Seriousness of Barry Blanchard’s Injuries After Bad Fall Becomes Clear

It’s ironic but all too common that someone renowned for safety and competence in hairy outdoor settings sustains the worst injury of their life back in civilization. On vacation in Saskatchewan earlier this month, Canadian alpinist Barry Blanchard fell down a flight of concrete stairs and suffered serious head trauma.

Now, the extent of the famed climber’s injuries is becoming clear. Reports indicate that he’s making progress, but his family has emphasized the importance of patience for what will likely be a long road.

The 62-year-old climbing guide sustained moderate brain trauma with multiple facial fractures in the incident. Medical professionals identified numerous brain bleeds. Blanchard’s family says that he’s having trouble communicating and has lost most of his memory.

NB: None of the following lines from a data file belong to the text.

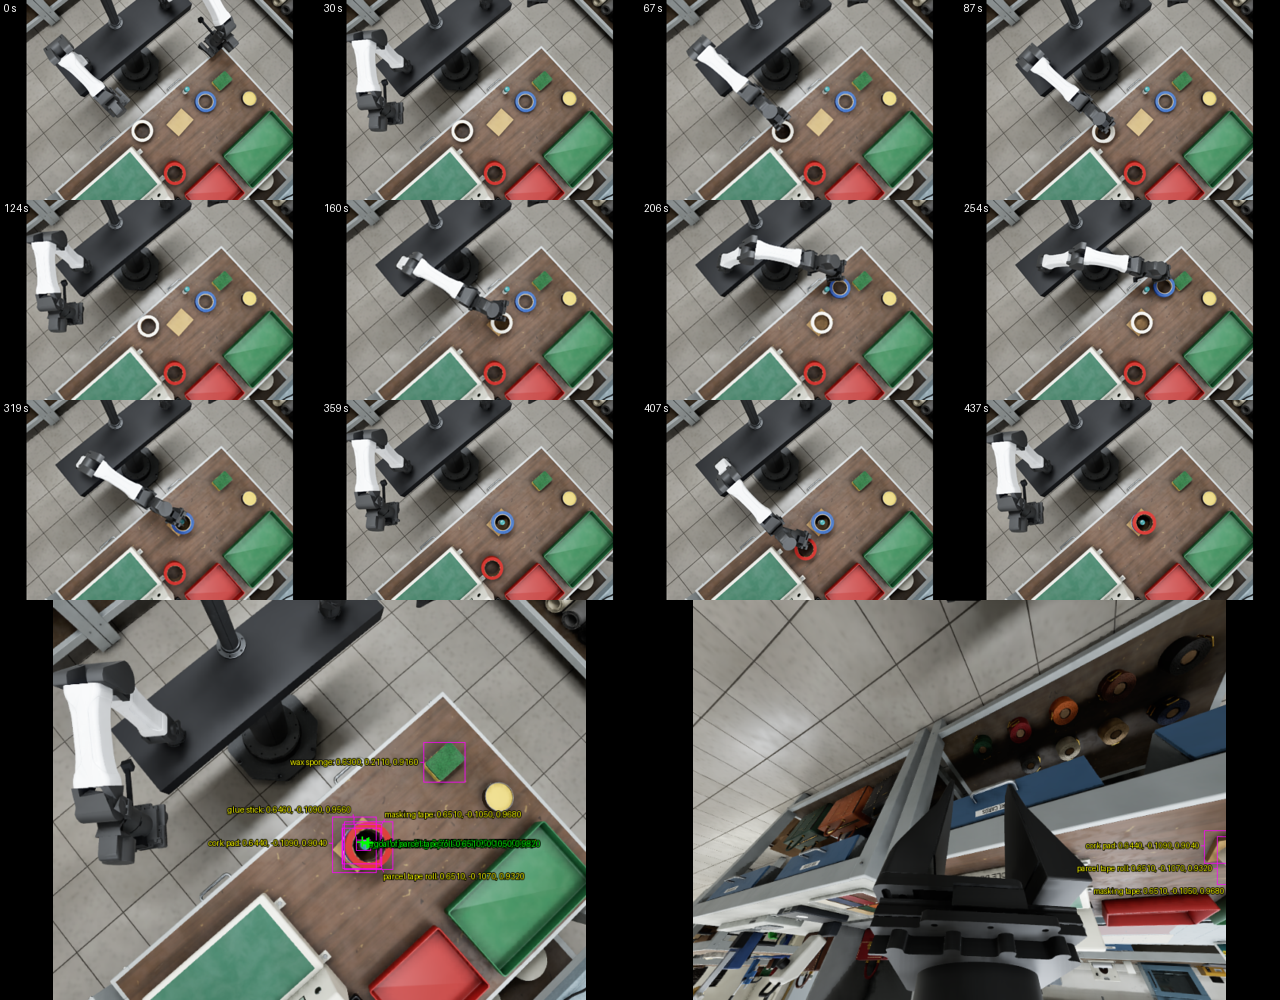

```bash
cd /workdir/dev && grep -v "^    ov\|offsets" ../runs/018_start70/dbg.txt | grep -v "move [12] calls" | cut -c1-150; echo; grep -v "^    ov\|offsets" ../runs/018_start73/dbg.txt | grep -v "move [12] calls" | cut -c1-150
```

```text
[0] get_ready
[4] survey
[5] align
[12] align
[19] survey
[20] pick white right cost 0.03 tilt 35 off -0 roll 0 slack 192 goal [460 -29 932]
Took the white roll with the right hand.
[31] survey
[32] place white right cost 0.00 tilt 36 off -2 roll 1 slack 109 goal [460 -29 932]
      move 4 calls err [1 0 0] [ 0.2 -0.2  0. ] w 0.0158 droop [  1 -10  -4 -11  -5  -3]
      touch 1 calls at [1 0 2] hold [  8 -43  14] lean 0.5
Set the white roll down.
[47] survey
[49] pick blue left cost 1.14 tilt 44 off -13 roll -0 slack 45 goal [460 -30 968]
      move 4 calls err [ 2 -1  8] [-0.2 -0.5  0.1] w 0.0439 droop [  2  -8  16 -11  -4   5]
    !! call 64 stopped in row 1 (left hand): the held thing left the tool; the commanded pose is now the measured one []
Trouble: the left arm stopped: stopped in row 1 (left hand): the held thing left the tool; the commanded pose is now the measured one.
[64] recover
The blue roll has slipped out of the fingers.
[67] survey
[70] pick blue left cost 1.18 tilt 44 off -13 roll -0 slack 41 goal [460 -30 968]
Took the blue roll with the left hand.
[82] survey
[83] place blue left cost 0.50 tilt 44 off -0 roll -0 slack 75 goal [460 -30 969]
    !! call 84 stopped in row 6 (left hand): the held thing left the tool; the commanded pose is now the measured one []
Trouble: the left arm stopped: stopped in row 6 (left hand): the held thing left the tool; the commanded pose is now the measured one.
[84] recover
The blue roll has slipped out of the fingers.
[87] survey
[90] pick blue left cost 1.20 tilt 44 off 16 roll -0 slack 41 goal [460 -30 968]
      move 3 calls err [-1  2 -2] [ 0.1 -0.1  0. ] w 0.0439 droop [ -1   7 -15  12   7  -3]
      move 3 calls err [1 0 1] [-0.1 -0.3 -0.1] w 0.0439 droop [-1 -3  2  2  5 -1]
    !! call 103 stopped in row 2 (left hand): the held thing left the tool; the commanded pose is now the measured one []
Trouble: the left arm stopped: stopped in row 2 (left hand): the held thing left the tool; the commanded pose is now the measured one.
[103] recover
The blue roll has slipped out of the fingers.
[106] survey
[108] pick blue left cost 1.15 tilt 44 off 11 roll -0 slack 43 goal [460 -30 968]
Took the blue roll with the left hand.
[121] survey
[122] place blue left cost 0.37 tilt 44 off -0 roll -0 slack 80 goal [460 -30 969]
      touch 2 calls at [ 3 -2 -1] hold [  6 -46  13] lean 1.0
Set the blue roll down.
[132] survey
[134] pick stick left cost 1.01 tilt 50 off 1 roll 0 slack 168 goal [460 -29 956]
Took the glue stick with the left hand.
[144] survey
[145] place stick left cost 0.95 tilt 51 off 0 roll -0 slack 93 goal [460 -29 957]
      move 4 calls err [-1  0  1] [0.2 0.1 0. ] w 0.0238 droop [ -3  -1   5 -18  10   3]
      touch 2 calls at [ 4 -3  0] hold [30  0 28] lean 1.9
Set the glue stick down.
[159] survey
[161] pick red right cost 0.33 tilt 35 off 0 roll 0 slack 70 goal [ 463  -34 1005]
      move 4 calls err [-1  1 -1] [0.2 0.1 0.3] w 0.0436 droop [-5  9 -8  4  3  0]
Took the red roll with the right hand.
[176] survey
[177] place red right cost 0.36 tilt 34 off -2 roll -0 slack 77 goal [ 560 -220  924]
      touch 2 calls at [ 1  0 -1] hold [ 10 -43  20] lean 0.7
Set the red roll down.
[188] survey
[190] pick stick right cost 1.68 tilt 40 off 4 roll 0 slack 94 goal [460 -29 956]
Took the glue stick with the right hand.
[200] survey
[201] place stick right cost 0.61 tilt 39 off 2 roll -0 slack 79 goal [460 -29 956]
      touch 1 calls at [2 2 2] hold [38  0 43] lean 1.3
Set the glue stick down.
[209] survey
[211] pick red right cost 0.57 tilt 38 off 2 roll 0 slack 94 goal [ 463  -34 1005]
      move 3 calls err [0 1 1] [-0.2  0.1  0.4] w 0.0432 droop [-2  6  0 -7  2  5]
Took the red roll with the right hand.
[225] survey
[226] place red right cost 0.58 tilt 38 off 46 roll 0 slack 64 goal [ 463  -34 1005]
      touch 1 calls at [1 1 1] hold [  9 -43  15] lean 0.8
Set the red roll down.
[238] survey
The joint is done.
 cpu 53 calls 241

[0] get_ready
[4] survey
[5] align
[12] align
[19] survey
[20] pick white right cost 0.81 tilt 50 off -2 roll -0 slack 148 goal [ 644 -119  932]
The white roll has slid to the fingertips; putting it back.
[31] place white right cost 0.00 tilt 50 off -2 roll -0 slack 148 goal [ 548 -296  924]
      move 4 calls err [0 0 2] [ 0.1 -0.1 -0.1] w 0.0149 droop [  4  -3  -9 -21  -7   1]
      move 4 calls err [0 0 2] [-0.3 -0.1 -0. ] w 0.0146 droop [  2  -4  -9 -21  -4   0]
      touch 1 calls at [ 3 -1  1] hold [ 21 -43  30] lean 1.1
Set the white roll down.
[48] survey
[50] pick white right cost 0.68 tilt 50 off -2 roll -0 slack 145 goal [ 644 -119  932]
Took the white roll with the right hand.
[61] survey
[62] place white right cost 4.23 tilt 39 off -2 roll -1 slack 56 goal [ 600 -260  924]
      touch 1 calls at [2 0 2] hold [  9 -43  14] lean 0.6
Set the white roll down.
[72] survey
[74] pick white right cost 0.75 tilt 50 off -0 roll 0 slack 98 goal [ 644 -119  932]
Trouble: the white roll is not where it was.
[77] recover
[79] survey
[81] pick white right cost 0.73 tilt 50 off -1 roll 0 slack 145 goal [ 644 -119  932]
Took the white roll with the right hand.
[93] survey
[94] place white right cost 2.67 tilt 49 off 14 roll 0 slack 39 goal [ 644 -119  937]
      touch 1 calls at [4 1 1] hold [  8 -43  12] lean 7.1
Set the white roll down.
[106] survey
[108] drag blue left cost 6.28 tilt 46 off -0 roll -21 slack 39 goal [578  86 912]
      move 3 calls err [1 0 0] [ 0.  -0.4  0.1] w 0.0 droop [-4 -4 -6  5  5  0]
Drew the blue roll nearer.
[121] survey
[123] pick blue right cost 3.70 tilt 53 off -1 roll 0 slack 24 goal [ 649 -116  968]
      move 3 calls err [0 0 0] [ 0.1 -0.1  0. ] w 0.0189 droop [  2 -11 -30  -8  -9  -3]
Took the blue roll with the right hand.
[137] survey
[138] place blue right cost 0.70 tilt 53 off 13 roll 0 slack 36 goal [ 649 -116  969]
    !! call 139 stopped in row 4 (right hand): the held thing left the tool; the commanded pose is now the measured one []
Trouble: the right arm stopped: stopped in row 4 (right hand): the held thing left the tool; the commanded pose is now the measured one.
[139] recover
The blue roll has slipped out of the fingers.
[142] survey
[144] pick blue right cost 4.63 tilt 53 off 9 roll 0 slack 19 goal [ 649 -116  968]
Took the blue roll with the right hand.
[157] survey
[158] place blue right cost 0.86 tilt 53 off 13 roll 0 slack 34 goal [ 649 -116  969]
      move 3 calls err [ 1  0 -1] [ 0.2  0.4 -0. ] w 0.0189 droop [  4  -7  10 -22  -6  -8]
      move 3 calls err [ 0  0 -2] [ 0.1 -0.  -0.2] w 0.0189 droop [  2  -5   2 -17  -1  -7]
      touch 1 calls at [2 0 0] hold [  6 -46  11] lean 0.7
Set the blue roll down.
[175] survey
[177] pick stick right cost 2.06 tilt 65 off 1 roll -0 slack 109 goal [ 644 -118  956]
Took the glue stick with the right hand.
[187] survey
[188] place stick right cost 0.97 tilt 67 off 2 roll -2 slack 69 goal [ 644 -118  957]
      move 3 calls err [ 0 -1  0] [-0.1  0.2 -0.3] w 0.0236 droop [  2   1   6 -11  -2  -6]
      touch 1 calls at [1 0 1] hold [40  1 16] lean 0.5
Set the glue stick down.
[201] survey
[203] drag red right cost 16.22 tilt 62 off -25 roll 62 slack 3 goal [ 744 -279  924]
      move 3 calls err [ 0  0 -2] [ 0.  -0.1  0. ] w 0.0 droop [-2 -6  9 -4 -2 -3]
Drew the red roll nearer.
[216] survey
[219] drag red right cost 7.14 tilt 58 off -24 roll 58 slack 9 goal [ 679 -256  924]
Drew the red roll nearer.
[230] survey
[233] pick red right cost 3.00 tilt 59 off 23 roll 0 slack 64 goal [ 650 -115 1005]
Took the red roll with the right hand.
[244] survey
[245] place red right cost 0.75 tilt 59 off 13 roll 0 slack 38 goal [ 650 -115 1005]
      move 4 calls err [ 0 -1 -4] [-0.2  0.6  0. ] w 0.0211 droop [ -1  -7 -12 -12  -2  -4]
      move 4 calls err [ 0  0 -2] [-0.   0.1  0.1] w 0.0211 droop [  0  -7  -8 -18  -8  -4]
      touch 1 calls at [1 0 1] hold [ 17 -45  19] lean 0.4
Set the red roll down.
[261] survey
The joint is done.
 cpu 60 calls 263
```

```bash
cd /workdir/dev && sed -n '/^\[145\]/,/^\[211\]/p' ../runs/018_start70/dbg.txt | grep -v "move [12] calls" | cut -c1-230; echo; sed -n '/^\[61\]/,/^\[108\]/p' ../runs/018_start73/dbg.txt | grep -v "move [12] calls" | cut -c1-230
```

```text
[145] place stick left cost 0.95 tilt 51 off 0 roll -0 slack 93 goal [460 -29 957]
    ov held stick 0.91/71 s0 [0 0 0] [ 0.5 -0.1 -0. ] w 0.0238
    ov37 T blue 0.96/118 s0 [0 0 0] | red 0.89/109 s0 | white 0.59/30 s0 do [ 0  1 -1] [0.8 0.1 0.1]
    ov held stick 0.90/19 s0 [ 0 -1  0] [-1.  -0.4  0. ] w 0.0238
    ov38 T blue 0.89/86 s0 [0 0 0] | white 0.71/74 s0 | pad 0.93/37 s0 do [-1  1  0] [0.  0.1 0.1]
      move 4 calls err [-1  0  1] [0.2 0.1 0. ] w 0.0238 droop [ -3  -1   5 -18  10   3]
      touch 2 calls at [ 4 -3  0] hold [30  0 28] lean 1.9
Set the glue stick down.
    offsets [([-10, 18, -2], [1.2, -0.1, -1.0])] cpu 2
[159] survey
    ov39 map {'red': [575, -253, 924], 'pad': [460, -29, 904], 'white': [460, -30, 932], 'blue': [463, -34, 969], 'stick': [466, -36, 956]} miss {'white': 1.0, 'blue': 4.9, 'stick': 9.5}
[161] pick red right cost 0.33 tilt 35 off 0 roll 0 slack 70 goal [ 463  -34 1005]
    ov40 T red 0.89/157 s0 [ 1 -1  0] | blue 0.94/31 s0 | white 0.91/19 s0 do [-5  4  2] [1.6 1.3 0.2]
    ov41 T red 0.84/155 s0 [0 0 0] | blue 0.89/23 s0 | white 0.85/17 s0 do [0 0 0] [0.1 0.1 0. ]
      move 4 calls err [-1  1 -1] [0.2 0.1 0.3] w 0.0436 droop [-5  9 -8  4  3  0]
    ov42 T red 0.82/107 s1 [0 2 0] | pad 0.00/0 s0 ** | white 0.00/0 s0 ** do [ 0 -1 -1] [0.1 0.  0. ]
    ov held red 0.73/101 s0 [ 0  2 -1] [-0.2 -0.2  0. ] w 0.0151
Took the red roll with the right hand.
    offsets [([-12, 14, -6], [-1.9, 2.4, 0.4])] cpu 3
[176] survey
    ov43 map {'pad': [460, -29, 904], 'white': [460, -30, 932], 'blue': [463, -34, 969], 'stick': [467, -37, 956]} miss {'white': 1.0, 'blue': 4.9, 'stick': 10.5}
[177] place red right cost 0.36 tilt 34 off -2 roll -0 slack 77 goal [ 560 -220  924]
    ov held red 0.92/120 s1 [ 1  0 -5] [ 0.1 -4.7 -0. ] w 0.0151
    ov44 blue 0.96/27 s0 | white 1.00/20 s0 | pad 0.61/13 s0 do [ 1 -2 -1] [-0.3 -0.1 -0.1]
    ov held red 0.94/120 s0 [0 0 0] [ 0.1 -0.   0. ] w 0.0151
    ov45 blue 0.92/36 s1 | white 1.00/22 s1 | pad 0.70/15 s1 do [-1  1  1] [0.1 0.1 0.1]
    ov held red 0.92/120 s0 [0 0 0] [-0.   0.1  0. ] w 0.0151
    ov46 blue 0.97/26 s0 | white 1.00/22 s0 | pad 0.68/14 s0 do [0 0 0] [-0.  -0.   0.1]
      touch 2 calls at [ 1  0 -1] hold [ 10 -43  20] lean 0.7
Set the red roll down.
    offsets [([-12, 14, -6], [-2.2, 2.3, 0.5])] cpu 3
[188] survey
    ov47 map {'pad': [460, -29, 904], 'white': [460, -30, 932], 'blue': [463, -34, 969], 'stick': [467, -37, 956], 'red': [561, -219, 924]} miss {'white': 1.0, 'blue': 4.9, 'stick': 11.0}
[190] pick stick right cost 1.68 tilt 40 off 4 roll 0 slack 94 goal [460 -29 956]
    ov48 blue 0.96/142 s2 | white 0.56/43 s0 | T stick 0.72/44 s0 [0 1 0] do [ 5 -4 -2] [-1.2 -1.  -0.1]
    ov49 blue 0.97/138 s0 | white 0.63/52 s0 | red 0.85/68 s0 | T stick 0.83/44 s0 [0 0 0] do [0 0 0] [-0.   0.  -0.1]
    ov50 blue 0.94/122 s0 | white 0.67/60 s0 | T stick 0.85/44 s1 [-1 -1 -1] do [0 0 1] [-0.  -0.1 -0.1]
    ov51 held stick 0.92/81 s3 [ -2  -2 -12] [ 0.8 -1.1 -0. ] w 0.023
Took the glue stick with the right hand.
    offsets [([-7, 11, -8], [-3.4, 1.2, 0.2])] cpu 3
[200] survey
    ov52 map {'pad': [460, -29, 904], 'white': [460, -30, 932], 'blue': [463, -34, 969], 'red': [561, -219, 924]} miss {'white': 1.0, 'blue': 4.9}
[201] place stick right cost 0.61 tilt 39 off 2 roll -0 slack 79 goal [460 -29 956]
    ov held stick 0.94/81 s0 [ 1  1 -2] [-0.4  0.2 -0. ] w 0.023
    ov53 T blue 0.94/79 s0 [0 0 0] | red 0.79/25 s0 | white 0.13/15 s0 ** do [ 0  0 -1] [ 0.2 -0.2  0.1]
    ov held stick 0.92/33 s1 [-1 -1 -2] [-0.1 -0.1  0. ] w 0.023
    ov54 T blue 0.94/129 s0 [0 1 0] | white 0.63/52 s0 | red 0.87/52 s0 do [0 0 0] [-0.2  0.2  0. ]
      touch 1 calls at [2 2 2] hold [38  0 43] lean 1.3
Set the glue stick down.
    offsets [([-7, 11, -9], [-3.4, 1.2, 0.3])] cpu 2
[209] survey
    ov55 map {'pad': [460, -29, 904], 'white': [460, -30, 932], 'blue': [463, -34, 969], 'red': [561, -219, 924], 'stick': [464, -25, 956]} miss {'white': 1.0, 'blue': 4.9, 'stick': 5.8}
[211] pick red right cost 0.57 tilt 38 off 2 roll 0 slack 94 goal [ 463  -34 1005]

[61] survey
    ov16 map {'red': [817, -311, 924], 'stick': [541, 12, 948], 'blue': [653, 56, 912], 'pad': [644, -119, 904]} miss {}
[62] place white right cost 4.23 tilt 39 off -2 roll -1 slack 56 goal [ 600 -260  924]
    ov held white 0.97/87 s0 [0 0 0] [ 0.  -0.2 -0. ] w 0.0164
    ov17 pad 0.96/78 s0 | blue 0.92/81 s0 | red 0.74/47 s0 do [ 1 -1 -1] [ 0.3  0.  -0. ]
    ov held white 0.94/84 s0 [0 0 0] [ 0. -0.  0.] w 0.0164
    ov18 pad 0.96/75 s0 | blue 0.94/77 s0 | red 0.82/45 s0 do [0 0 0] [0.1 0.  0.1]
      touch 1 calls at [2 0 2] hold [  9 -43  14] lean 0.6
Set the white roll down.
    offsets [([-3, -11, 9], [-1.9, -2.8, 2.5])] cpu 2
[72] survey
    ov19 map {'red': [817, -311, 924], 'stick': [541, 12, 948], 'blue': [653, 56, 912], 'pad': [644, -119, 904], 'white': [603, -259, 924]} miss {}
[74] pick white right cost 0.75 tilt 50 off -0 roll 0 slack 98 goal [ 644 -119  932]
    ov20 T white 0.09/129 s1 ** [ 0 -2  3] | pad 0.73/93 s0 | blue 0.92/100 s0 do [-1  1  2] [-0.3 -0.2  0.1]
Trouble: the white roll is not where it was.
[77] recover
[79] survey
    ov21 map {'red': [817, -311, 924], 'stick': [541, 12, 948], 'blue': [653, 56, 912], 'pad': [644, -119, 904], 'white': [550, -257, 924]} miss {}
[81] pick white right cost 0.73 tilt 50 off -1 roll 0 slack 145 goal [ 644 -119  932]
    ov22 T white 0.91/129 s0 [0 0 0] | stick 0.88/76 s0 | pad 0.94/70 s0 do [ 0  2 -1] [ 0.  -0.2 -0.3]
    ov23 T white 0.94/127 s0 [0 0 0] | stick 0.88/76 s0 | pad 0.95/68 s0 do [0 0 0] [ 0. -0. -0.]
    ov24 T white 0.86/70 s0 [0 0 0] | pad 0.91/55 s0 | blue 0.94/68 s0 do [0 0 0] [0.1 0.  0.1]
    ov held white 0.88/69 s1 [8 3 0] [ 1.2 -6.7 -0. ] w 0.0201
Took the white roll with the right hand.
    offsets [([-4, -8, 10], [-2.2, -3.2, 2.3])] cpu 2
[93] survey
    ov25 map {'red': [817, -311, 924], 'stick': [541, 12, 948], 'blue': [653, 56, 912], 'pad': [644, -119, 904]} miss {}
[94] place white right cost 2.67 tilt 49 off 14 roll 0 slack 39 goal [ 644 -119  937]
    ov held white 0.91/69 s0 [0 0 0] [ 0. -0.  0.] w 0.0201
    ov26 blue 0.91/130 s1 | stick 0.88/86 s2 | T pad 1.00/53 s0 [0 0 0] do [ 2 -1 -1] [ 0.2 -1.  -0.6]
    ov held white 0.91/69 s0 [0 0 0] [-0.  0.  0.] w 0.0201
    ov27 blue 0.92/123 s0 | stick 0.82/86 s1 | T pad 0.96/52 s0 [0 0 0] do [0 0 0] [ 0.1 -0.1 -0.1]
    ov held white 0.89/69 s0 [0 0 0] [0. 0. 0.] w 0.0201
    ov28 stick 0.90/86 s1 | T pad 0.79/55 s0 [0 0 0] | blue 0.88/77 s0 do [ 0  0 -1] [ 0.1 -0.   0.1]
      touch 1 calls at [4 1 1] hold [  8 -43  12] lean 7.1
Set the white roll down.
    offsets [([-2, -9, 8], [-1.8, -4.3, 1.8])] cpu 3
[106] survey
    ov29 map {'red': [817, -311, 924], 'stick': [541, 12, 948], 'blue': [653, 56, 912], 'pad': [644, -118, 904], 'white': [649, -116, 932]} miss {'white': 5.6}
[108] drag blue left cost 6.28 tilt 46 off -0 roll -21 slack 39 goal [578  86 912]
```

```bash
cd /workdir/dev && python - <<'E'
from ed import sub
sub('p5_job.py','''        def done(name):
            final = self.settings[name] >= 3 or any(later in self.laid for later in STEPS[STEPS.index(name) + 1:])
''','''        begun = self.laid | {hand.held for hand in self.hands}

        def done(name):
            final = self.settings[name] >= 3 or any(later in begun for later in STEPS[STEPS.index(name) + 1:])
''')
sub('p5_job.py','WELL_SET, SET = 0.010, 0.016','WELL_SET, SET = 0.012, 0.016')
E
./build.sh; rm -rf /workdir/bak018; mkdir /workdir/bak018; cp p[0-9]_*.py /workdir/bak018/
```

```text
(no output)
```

Blanchard Traversing the Tent Arete on the Cassin Ridge of Mount McKinley, AK 1982 Photo Doyle creative commons

Blanchard traverses the Cassin Ridge of Denali, 1982. Photo: Doyle/Creative Commons

 

The following, from a statement issued by his family on August 11, might be the most cogent explanation of Blanchard’s condition.

At this point his history is obsolete and it will take a long rehabilitation to remember the events of his life, work, experiences, friends, technology, etc. Barry is recognizing family members, his daughters, and his partner in life. His recovery is going well, however, his injury needs to be put into perspective so that people can adjust their expectations. For example: he is unable to pick up a phone, form a complete thought or send a text. Everyday tasks will need to be relearned and this will take time.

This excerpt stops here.